The “costs’’and “charges” of which these statutes speak, unless otherwise expressly stated, are the items of expense incurred by the importer in and about the purchase of goods, and afterwards, and before their arrival at the port of entry. They do not, unless specially mentioned, include the cost of the sack, box, or covering in which the goods are usually contained and purchased. And it may be admitted that when the statute declares “without more” — without qualification — that the dutiable value of *136imported merchandise is “the actual market value or wholesale price” in the principal markets of the country whence the same is imported, that such value includes the cost of the sack, box, or covering in which it is usually contained and purchased. Cobb v. Hamlin (3 Cliff., 200). The cost or expense of the covering usual and necessary for the protection and transportation of an imported article from the place of purchase is, as a matter of fact, an element of its value at such place. And the only question in this case is whether or not Congress has said, without qualification, that the dutiable value of this cement is “the actual value or wholesale price” in London. And, first, although the “actual value” of an article in the country where purchased does, in the abstract, include the cost of the outside package in which it is contained and placed for shipment, yet it is plainly inferable from the terms of the legislation on the subject, as above stated, that whenever Congress has intended to include that expense in such value as a basis for estimating duties it has expressly said so. To go no further back than 1864, that act expressly provided that the “dutiable value” of goods should be their value on shipboard, to be ascertained by adding to their value at the place of growth, production, or manufacture, among other things, “the value of the sack, box, or covering of any kind” in which they are contained. The act of 1865 simply made the “dutiable value” of goods their “actual market value” at the period of exportation, and expressly repealed section 24 of the act of 1864, requiring the value of the “covering” to be considered in ascertaining such “market value,” while the act of 1866 simply restored the rule of valuation prescribed by the act of 1864. Meyers v. Shurtleff, supra; Attorney General’s opinion, contra (T. D. 6121); Oberteuffer v. Robertson (116 U. S., 499).

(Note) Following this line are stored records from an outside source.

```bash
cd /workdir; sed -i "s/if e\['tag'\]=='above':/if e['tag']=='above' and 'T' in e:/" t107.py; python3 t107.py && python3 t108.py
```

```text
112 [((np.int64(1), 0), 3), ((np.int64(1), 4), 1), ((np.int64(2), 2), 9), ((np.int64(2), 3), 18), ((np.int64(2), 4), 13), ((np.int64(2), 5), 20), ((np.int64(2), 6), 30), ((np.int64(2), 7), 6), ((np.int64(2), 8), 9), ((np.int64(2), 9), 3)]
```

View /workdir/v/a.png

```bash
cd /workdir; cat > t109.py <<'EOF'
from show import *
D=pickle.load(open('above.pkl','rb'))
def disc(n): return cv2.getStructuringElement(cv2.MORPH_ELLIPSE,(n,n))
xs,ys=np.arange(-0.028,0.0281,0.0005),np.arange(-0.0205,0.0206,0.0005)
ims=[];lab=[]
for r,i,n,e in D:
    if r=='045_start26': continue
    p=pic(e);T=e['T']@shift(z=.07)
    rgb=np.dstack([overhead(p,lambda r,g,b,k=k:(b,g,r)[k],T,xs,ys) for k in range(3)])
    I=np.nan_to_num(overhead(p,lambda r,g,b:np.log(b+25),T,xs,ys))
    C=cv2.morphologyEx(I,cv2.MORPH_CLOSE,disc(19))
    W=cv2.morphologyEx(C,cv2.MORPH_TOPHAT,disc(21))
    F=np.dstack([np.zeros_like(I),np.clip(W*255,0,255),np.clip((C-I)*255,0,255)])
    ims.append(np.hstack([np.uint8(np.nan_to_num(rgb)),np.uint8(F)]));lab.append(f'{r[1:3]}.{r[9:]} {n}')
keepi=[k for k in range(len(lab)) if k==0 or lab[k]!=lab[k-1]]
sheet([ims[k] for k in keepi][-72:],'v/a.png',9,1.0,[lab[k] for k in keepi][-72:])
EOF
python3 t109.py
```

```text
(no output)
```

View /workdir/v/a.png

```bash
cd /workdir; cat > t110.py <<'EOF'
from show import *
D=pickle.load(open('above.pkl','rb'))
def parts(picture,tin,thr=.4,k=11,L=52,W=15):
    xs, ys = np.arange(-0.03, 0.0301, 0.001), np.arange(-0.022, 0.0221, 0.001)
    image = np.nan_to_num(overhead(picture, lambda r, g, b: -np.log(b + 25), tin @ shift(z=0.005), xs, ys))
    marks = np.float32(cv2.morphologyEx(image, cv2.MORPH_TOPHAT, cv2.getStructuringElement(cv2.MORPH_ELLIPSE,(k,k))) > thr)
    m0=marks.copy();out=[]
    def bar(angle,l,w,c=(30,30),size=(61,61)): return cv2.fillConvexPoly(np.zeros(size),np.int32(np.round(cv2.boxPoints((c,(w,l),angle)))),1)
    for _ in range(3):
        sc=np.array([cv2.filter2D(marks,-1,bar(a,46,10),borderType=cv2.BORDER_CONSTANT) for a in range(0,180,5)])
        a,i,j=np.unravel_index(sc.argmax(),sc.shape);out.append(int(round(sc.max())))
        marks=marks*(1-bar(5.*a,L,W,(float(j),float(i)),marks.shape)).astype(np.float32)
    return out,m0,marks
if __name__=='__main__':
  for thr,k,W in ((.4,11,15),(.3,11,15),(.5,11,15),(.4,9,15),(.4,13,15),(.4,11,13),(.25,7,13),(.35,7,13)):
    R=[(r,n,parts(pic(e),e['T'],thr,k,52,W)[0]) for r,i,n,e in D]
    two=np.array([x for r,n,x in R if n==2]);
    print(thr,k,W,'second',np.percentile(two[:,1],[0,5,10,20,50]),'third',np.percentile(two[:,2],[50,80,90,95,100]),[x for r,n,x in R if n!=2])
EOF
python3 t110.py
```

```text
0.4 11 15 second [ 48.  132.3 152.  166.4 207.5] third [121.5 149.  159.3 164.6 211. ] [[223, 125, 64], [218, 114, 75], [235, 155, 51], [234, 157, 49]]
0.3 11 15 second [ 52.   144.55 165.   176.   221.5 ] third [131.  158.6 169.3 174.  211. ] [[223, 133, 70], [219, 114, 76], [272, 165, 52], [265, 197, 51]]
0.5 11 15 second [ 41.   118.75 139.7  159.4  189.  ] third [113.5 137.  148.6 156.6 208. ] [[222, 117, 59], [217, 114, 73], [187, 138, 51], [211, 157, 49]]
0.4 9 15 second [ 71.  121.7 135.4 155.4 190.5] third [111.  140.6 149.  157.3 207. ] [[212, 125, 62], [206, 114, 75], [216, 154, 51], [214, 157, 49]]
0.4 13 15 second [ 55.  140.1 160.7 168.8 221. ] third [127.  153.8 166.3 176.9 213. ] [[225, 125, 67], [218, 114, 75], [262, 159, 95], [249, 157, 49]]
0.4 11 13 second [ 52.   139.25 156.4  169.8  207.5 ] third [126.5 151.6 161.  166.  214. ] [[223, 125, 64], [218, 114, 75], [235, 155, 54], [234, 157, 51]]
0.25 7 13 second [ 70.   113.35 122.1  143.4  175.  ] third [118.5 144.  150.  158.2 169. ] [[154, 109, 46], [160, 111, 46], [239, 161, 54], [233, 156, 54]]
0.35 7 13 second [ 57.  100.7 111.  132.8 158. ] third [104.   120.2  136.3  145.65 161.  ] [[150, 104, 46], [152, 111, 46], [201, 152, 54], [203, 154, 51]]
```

It therefore appears that prior to the enactment of the customs administrative law in 1890, the value of usual coverings or containers, whether of dry or liquid contents, under the general rule, was not to be included as an element in ascertaining the dutiable value of their contents for ad valorem assessment. By the act of 1890, only such coverings or containers as were affirmatively indicated therein were taken out of the foregoing general rule. Those so indicated were, first, "cartons, cases, crates, boxes, and sacks,” which plainly did not include containers for liquids, and next, "coverings of any kind,” restricted nevertheless by the context to the genus of dry coverings first named. It further appears that the subject of containers did not come within the provisions for "costs,” "charges,” and "expenses,” in the light of the legislative history of those terms in this connection nor in the proper construction of section 19 taken alone.

Therefore, the court concludes that the decision of the Supreme. Court in the Nichols case, above referred to, in effect covered the issue made in this case; and that the decision is not only supported by the great authority of that court, but also is based upon sound principles of construction, and should be followed by this court. That decision appeared in 1902; the merchandise involved in the present case was afterwards imported under the same administrative act as that construed by the court in that case. Under such circumstances the rule of stare decisis is entitled to weight, and should not be ignored in a review of the issue thus presented.

Upon these considerations the court affirms the decision of the board.